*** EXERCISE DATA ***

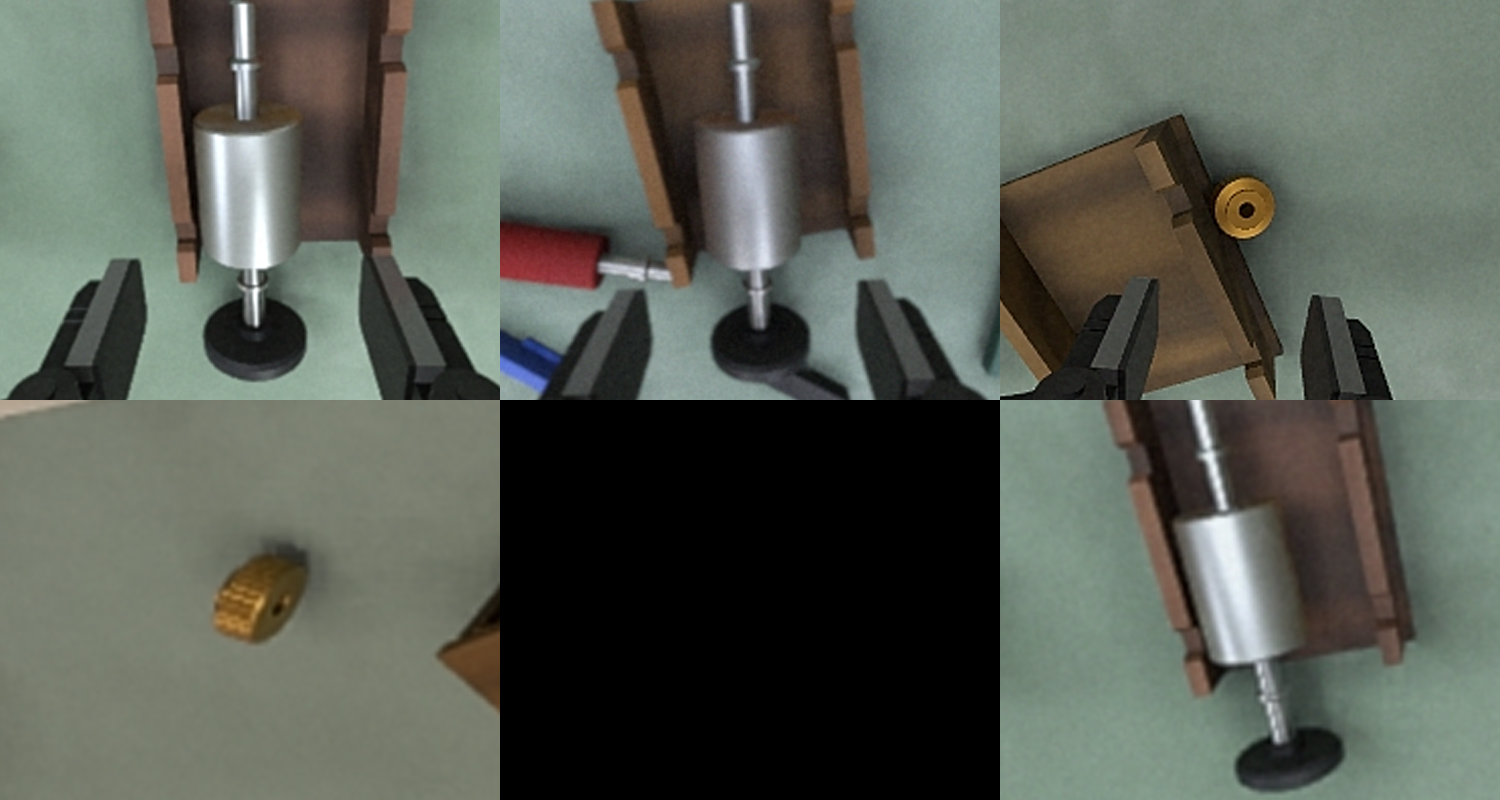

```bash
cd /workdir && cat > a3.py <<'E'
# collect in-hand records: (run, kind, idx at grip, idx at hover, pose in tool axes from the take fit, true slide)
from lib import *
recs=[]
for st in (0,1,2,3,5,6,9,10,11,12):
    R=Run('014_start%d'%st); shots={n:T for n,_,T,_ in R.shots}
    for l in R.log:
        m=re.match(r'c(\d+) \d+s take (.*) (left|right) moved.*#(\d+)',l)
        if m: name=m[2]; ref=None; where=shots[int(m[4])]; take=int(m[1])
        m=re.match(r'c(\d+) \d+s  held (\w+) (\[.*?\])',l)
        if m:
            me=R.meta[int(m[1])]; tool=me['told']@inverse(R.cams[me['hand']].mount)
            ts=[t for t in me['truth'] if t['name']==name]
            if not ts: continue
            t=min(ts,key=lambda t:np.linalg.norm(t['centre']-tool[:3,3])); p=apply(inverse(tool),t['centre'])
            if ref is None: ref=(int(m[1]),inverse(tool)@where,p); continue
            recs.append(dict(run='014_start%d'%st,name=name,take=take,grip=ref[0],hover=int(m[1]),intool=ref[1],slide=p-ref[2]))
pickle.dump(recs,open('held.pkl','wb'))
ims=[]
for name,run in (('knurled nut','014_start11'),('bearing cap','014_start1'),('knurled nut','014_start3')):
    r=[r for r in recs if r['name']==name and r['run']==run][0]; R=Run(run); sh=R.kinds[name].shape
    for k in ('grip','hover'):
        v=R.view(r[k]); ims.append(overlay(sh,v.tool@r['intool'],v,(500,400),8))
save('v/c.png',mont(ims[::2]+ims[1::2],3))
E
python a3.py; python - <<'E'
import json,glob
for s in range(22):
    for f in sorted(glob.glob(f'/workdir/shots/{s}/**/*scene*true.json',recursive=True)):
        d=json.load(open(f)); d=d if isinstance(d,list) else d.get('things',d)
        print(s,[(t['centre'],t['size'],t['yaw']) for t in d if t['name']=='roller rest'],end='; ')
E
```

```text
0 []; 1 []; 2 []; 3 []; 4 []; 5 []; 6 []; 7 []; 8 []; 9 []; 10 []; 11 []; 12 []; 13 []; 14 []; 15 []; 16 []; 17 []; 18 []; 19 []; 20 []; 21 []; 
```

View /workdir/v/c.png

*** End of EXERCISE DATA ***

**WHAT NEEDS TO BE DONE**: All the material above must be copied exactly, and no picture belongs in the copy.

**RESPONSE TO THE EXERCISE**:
```bash
cd /workdir && cat > a3.py <<'E'
# collect in-hand records: (run, kind, idx at grip, idx at hover, pose in tool axes from the take fit, true slide)
from lib import *
recs=[]
for st in (0,1,2,3,5,6,9,10,11,12):
    R=Run('014_start%d'%st); shots={n:T for n,_,T,_ in R.shots}
    for l in R.log:
        m=re.match(r'c(\d+) \d+s take (.*) (left|right) moved.*#(\d+)',l)
        if m: name=m[2]; ref=None; where=shots[int(m[4])]; take=int(m[1])
        m=re.match(r'c(\d+) \d+s  held (\w+) (\[.*?\])',l)
        if m:
            me=R.meta[int(m[1])]; tool=me['told']@inverse(R.cams[me['hand']].mount)
            ts=[t for t in me['truth'] if t['name']==name]
            if not ts: continue
            t=min(ts,key=lambda t:np.linalg.norm(t['centre']-tool[:3,3])); p=apply(inverse(tool),t['centre'])
            if ref is None: ref=(int(m[1]),inverse(tool)@where,p); continue
            recs.append(dict(run='014_start%d'%st,name=name,take=take,grip=ref[0],hover=int(m[1]),intool=ref[1],slide=p-ref[2]))
pickle.dump(recs,open('held.pkl','wb'))
ims=[]
for name,run in (('knurled nut','014_start11'),('bearing cap','014_start1'),('knurled nut','014_start3')):
    r=[r for r in recs if r['name']==name and r['run']==run][0]; R=Run(run); sh=R.kinds[name].shape
    for k in ('grip','hover'):
        v=R.view(r[k]); ims.append(overlay(sh,v.tool@r['intool'],v,(500,400),8))
save('v/c.png',mont(ims[::2]+ims[1::2],3))
E
python a3.py; python - <<'E'
import json,glob
for s in range(22):
    for f in sorted(glob.glob(f'/workdir/shots/{s}/**/*scene*true.json',recursive=True)):
        d=json.load(open(f)); d=d if isinstance(d,list) else d.get('things',d)
        print(s,[(t['centre'],t['size'],t['yaw']) for t in d if t['name']=='roller rest'],end='; ')
E
```

```text
0 []; 1 []; 2 []; 3 []; 4 []; 5 []; 6 []; 7 []; 8 []; 9 []; 10 []; 11 []; 12 []; 13 []; 14 []; 15 []; 16 []; 17 []; 18 []; 19 []; 20 []; 21 []; 
```

View /workdir/v/c.png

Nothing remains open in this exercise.